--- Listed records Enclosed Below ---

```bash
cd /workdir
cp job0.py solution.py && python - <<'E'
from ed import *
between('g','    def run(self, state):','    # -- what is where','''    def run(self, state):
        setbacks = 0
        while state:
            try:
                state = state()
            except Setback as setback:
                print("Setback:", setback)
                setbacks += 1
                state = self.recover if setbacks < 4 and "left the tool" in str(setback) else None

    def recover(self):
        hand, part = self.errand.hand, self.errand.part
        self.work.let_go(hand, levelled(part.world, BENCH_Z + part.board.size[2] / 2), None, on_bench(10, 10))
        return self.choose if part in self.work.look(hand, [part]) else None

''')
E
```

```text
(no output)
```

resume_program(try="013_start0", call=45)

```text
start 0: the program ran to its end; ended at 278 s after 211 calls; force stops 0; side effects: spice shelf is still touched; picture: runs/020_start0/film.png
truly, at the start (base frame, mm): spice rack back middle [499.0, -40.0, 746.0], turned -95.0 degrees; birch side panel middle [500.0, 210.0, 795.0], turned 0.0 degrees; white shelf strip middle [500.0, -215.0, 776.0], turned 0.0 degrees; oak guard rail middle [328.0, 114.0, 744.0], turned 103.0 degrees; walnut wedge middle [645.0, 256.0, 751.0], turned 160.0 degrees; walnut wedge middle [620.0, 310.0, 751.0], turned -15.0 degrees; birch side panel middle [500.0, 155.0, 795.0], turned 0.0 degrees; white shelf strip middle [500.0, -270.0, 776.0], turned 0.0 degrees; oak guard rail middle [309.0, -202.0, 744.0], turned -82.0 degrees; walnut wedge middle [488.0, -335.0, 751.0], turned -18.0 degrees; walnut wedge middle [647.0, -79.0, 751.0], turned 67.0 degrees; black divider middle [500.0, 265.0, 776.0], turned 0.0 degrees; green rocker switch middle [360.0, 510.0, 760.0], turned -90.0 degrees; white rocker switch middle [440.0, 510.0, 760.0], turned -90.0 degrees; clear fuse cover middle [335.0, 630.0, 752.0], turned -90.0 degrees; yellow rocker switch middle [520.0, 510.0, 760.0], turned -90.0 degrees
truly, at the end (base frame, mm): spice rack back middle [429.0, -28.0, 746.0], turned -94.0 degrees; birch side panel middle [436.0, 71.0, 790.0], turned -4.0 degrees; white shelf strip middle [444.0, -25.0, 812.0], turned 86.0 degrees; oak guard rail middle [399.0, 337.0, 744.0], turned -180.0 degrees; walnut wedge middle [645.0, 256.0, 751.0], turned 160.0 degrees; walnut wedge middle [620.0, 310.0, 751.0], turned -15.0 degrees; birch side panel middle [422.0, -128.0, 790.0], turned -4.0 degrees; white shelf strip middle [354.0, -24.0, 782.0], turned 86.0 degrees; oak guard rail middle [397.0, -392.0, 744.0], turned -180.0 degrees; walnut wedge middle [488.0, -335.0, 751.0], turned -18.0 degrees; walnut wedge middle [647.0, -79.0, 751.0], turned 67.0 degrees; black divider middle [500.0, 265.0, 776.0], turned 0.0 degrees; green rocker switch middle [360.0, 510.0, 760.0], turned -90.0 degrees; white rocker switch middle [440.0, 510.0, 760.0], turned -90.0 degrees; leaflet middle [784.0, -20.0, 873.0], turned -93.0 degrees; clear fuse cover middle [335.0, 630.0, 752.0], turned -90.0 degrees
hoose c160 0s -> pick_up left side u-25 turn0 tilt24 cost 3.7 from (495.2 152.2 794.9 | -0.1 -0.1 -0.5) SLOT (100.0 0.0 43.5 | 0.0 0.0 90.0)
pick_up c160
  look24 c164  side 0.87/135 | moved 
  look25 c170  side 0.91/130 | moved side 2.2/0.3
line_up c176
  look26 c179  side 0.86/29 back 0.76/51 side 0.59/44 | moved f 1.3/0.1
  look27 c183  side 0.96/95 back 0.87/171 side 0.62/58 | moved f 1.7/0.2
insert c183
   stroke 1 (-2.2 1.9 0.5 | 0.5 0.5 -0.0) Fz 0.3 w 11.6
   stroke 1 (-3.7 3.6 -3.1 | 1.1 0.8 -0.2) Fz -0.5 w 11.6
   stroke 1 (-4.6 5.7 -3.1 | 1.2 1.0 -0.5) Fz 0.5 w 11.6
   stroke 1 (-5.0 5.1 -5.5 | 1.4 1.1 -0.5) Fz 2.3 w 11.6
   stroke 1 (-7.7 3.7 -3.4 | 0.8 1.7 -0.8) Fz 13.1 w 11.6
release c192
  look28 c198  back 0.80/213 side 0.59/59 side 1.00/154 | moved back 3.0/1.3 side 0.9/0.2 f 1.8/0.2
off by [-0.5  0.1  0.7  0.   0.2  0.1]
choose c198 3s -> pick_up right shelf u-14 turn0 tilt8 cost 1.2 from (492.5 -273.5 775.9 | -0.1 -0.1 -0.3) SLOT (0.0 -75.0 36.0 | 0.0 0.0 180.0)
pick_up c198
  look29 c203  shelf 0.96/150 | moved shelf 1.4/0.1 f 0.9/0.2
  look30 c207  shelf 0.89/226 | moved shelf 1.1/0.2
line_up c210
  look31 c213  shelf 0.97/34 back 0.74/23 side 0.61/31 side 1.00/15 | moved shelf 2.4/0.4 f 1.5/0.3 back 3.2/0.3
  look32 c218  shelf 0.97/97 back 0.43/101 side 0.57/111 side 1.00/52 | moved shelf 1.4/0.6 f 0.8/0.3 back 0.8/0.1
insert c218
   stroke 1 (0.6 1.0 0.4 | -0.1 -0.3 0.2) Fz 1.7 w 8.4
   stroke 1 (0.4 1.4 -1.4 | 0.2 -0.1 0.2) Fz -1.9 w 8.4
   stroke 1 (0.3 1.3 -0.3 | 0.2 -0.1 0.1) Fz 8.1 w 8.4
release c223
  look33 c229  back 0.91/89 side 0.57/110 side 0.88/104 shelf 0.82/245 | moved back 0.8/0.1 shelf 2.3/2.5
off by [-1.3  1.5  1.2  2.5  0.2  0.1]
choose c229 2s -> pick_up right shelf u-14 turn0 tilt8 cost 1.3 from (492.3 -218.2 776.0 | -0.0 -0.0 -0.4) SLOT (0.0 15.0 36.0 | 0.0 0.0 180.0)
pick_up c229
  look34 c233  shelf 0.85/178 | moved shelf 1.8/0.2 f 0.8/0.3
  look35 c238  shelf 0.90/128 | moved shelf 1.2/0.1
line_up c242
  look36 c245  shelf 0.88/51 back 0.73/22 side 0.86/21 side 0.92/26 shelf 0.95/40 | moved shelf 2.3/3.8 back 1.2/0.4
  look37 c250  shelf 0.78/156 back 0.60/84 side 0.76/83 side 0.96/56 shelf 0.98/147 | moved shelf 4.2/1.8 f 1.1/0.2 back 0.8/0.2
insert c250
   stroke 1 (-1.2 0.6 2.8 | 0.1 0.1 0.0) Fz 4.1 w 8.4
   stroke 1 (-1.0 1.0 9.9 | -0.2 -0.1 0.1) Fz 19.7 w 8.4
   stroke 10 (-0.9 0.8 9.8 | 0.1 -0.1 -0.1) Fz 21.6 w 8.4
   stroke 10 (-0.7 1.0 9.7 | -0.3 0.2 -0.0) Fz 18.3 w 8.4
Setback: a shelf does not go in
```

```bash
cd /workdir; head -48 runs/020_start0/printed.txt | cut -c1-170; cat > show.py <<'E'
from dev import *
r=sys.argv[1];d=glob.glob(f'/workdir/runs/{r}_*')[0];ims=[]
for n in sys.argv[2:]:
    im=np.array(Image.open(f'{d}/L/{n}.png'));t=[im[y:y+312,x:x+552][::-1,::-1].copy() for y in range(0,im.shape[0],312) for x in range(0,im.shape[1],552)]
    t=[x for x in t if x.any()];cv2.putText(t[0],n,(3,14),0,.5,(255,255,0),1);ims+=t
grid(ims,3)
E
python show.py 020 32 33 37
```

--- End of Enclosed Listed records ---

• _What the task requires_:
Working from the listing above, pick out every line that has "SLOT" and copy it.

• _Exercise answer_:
hoose c160 0s -> pick_up left side u-25 turn0 tilt24 cost 3.7 from (495.2 152.2 794.9 | -0.1 -0.1 -0.5) SLOT (100.0 0.0 43.5 | 0.0 0.0 90.0)
choose c198 3s -> pick_up right shelf u-14 turn0 tilt8 cost 1.2 from (492.5 -273.5 775.9 | -0.1 -0.1 -0.3) SLOT (0.0 -75.0 36.0 | 0.0 0.0 180.0)
choose c229 2s -> pick_up right shelf u-14 turn0 tilt8 cost 1.3 from (492.3 -218.2 776.0 | -0.0 -0.0 -0.4) SLOT (0.0 15.0 36.0 | 0.0 0.0 180.0)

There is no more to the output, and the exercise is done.